- Died: April 15, 2015
- Education: University of Vienna
- Occupations: Economist, government official, libertarian activist
- Organization: Samriddhi Foundation

= Bhola Nath Chalise =

Bhola Nath Chalise (died 2015) was a Nepalese economist and government official who played a leading role in turning Nepal's largely statist economy into a more free market economy. He spent many years as an official at the Ministry of Industry, serving in turn as under-secretary, Joint Secretary, and Secretary.

Upon his death, he was described as one of Nepal's “great champions of freedom and economic reform” and as having successfully struggled against what had been the perceived view in Nepal that the “state is omnipotent.” For decades, commented one source, Chalise “was one of the very few advocates of [the] free market in Nepal’s mainstream media.” Another source has said that Chalise, during his years at Nepal's Industry Ministry, “played a crucial role” in introducing “market friendly reform policies and acts.”

==Early life and education==
One source states that he was born at Subigaun in Bouddha, Kathmandu, in 1951; another, that he was born in the village of Simaltar at the northeastern end of the Kathmandu valley in 1952.

He joined Nepal’s civil service in 1975, working at the Ministry of Industry, and from 1983 to 1986 studied at the University of Vienna, receiving a doctorate in economics.

==Career==
After returning to Nepal from Vienna, Chalise resumed working at the Ministry of Industry. He spent a total of 23 years in government service, including 20 years in the Ministry of Industry.

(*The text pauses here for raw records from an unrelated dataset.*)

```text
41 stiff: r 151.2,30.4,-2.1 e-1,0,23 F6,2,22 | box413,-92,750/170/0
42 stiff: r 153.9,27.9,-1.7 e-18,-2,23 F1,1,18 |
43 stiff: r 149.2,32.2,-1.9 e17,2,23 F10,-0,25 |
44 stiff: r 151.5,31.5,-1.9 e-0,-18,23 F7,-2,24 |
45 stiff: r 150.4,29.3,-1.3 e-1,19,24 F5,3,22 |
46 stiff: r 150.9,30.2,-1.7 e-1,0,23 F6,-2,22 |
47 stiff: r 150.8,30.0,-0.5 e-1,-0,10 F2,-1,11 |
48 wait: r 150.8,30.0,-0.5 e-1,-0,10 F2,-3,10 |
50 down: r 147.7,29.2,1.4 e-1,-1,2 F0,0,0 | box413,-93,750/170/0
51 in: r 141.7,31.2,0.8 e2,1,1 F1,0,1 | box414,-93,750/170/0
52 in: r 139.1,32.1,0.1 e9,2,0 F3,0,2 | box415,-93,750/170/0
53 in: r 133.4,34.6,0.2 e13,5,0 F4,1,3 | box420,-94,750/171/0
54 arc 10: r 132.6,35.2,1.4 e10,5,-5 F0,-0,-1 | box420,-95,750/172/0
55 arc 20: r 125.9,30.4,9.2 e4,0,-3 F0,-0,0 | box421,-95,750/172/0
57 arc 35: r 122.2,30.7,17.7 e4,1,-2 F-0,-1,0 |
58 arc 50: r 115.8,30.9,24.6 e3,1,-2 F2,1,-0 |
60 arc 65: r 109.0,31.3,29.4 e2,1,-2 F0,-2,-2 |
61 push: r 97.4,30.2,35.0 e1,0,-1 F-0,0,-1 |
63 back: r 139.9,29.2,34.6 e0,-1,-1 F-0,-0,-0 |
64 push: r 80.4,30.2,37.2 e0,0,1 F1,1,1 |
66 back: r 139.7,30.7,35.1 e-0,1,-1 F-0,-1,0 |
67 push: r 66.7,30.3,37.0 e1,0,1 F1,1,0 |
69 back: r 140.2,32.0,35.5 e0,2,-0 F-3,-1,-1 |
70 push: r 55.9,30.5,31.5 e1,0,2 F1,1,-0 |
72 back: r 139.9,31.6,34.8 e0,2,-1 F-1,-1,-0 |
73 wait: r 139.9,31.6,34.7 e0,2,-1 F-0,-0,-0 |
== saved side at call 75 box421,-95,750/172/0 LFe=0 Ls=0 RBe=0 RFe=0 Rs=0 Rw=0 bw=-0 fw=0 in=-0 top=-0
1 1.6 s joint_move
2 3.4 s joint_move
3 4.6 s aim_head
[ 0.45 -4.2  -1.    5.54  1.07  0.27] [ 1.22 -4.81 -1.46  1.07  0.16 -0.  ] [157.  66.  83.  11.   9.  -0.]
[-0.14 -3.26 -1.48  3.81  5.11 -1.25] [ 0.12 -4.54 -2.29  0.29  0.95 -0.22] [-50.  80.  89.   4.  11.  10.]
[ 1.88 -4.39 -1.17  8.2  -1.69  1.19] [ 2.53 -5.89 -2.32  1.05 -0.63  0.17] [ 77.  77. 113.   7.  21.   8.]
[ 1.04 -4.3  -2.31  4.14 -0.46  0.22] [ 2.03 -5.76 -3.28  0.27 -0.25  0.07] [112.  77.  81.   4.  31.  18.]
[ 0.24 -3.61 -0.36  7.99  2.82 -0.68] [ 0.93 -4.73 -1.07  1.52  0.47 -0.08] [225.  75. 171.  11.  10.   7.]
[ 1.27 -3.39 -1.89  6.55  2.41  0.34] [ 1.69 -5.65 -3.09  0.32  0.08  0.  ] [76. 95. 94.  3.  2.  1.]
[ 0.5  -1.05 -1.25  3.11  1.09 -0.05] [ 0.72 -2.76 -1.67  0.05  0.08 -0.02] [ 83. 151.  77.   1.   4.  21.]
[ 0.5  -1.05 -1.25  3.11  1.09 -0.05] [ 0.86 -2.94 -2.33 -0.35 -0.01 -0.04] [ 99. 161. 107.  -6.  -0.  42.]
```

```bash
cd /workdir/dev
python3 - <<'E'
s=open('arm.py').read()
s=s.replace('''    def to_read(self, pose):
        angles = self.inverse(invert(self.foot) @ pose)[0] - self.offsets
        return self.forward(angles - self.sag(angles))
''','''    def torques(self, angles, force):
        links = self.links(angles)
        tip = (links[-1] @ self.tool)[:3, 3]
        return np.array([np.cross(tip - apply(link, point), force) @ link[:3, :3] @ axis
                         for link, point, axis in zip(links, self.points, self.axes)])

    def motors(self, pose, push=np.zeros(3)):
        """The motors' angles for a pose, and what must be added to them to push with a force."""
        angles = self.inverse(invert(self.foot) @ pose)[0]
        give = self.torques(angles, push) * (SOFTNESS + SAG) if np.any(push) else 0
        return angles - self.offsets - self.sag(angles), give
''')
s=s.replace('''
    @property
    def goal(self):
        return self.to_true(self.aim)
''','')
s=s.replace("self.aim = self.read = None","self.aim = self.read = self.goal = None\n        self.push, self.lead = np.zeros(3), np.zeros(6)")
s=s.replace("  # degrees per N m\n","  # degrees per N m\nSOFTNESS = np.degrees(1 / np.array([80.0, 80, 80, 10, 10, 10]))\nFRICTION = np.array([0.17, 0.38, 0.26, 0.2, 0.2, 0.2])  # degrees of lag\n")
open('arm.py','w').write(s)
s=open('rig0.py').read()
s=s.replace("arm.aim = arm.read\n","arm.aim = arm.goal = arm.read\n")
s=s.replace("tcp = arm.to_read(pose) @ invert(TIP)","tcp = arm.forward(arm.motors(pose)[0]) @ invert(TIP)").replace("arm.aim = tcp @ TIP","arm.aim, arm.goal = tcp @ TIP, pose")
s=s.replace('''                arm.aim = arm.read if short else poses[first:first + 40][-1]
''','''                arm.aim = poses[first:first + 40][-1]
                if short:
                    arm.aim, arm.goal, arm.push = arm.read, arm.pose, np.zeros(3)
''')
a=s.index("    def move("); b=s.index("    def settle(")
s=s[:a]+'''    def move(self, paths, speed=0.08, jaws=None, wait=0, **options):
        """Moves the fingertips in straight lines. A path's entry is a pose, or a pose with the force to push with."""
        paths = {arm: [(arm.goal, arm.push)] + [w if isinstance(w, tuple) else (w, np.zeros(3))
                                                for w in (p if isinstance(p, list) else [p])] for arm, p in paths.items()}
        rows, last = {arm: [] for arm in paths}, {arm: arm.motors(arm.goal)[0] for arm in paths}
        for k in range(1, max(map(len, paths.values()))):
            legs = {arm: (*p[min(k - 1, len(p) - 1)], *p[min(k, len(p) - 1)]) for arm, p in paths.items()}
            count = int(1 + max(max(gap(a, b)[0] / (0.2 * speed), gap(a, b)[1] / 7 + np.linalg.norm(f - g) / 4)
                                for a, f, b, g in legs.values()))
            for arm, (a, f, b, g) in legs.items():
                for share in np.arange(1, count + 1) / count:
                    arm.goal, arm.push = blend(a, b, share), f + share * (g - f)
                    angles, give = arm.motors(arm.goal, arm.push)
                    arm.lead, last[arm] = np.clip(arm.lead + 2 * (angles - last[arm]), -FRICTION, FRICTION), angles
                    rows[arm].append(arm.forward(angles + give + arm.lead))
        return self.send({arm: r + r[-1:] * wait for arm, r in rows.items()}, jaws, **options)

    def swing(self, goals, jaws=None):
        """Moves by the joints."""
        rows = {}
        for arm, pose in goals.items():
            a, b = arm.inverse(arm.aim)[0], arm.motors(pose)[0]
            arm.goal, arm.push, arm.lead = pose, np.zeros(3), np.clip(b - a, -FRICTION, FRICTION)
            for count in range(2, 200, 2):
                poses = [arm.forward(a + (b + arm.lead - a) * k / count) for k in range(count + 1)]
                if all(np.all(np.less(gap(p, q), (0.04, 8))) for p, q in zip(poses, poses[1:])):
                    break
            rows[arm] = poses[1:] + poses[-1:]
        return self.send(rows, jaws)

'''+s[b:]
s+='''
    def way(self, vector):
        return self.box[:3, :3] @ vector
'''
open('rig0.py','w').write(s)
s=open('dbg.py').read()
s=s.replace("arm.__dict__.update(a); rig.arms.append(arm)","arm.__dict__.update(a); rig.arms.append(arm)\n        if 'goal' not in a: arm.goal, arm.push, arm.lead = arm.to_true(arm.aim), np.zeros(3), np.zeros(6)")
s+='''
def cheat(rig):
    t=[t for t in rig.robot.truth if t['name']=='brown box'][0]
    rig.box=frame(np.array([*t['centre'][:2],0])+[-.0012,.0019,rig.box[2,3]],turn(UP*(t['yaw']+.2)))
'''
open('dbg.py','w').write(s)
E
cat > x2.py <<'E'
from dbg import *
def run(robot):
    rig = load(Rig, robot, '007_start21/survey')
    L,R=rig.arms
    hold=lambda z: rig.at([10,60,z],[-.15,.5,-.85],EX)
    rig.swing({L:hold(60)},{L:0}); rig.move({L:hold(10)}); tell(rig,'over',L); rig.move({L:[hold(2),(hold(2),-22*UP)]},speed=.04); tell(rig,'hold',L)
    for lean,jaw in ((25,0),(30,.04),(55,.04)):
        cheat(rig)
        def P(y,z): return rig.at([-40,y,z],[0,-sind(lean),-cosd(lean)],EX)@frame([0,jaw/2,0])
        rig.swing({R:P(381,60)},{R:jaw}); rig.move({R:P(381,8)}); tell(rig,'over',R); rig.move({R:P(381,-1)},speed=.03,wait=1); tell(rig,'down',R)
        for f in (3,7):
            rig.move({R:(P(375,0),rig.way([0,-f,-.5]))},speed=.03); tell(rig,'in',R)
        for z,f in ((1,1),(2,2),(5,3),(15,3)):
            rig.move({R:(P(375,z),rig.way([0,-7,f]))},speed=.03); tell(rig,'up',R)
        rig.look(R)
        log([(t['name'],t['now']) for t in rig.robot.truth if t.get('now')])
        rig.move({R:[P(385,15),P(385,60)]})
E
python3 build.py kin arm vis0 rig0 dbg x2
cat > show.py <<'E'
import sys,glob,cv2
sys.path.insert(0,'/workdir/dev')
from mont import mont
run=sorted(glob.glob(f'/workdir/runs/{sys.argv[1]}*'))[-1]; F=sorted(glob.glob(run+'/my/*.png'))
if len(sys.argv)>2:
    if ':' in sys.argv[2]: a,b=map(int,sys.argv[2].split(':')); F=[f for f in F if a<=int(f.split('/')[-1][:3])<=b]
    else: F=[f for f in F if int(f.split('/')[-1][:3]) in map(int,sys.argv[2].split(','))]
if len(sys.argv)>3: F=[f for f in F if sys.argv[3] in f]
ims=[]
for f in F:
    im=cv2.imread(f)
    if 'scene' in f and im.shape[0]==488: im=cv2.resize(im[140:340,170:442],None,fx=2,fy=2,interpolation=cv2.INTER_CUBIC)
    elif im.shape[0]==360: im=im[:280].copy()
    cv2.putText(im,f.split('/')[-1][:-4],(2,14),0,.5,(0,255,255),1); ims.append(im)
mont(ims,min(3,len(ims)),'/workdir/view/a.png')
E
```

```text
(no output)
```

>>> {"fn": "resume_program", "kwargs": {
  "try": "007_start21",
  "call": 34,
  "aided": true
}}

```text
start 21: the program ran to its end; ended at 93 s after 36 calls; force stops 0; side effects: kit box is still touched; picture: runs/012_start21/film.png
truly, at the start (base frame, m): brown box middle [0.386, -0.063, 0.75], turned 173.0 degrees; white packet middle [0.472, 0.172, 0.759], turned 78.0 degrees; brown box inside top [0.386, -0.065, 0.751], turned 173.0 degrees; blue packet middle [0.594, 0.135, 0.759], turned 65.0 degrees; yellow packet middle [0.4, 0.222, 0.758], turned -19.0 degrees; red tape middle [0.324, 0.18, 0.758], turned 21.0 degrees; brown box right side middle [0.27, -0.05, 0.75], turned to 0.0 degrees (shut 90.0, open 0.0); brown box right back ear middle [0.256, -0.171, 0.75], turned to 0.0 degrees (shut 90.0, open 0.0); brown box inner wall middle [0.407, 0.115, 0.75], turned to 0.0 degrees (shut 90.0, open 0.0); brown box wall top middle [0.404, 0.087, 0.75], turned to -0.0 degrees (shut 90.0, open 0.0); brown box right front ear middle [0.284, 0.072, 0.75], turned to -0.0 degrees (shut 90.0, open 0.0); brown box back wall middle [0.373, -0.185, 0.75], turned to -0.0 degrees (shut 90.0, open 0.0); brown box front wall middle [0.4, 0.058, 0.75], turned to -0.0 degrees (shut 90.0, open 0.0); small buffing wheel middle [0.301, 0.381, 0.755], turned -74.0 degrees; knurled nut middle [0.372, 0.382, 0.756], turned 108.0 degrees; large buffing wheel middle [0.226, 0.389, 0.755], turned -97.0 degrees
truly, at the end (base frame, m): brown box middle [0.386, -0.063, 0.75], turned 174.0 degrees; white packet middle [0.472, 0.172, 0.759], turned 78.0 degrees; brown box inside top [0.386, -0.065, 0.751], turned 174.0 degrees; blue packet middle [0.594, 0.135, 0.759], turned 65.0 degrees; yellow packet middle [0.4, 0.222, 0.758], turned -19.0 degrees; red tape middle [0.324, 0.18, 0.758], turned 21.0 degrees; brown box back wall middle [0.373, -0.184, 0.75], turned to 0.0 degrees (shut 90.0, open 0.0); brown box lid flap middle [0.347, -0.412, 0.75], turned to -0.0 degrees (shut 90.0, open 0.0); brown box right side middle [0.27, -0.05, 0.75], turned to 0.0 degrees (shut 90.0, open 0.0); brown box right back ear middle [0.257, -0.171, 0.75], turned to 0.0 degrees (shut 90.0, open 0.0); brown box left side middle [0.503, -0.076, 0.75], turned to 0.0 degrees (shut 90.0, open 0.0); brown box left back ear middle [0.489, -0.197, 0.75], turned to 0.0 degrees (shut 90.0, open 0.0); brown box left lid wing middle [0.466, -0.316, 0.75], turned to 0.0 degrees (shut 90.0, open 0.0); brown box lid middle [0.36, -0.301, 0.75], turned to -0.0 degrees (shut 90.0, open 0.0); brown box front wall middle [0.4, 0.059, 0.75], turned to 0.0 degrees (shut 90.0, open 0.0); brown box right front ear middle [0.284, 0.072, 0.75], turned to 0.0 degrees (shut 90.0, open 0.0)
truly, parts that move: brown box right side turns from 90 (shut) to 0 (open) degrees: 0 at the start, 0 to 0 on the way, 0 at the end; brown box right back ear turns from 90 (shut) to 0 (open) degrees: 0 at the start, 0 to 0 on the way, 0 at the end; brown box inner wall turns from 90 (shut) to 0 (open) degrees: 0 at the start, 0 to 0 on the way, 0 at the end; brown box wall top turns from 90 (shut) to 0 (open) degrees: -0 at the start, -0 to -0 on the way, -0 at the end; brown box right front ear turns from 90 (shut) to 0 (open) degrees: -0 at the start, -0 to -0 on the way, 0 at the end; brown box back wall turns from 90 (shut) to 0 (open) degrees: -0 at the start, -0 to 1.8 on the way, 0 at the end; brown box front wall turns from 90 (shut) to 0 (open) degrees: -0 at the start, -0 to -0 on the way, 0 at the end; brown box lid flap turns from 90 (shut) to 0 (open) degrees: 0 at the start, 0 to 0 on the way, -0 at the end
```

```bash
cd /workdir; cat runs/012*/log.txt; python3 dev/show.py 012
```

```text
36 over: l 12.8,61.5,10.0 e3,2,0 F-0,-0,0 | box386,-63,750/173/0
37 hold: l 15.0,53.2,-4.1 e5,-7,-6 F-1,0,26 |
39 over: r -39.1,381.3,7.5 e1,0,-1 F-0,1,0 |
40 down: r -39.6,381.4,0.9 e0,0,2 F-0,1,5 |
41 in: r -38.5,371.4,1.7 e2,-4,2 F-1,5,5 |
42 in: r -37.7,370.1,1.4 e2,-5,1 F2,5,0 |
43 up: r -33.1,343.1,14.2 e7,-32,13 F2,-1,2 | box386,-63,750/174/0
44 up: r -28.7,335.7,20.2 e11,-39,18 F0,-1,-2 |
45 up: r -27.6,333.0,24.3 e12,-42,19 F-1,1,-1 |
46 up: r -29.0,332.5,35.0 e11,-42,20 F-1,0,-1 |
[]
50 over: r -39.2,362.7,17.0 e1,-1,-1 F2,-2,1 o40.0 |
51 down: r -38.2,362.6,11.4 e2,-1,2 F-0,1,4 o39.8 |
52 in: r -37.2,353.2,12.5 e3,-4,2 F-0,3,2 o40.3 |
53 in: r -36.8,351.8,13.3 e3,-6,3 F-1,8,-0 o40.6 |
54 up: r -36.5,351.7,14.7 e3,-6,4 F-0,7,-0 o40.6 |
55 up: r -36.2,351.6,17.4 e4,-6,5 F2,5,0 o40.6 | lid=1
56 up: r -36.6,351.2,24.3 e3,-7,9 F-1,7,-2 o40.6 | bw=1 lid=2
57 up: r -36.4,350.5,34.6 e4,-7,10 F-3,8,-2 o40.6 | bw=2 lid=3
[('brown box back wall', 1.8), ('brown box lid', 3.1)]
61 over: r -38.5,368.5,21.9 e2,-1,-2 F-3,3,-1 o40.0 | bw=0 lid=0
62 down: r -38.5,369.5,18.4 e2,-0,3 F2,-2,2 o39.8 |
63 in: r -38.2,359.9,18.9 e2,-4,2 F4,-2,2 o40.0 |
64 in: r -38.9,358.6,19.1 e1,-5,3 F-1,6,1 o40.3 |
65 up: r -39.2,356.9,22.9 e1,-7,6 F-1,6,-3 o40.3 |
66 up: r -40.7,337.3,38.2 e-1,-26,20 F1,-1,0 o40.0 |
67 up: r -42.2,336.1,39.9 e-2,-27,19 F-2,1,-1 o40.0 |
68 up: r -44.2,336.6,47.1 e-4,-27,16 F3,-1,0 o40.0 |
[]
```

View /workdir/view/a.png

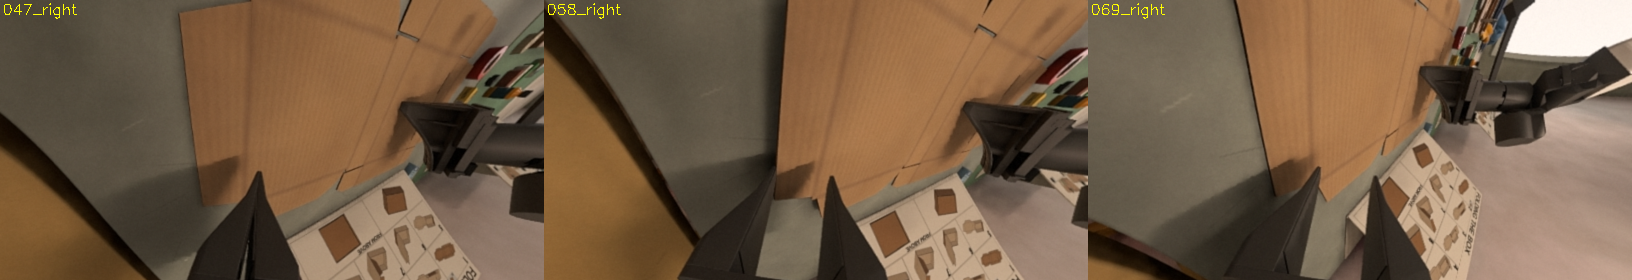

Chalise played a major role in formulating the Industrial Enterprises Act of 1987, the Industrial Enterprises Act of 1992, the Foreign Investment and Technology Transfer Act of 1992, and the Company Act of 1997, all of which were credited with helping advance economic liberalization and, in turn, economic growth in Nepal. He was also active in privatizing certain public enterprises and in decreasing the corporate tax rate.

During his career in the Ministry of Industry, Chalise served in turn as Undersecretary, Joint Secretary, and finally Secretary.

He quit the civil service after being appointed to the National Planning Commission (NPC) in 1999, a position he held for a year. He then served for a year as managing director of the Nepal Electricity Authority (NEA), and thereafter spent about three years as chairman of Rastriya Banijya Bank (RBB).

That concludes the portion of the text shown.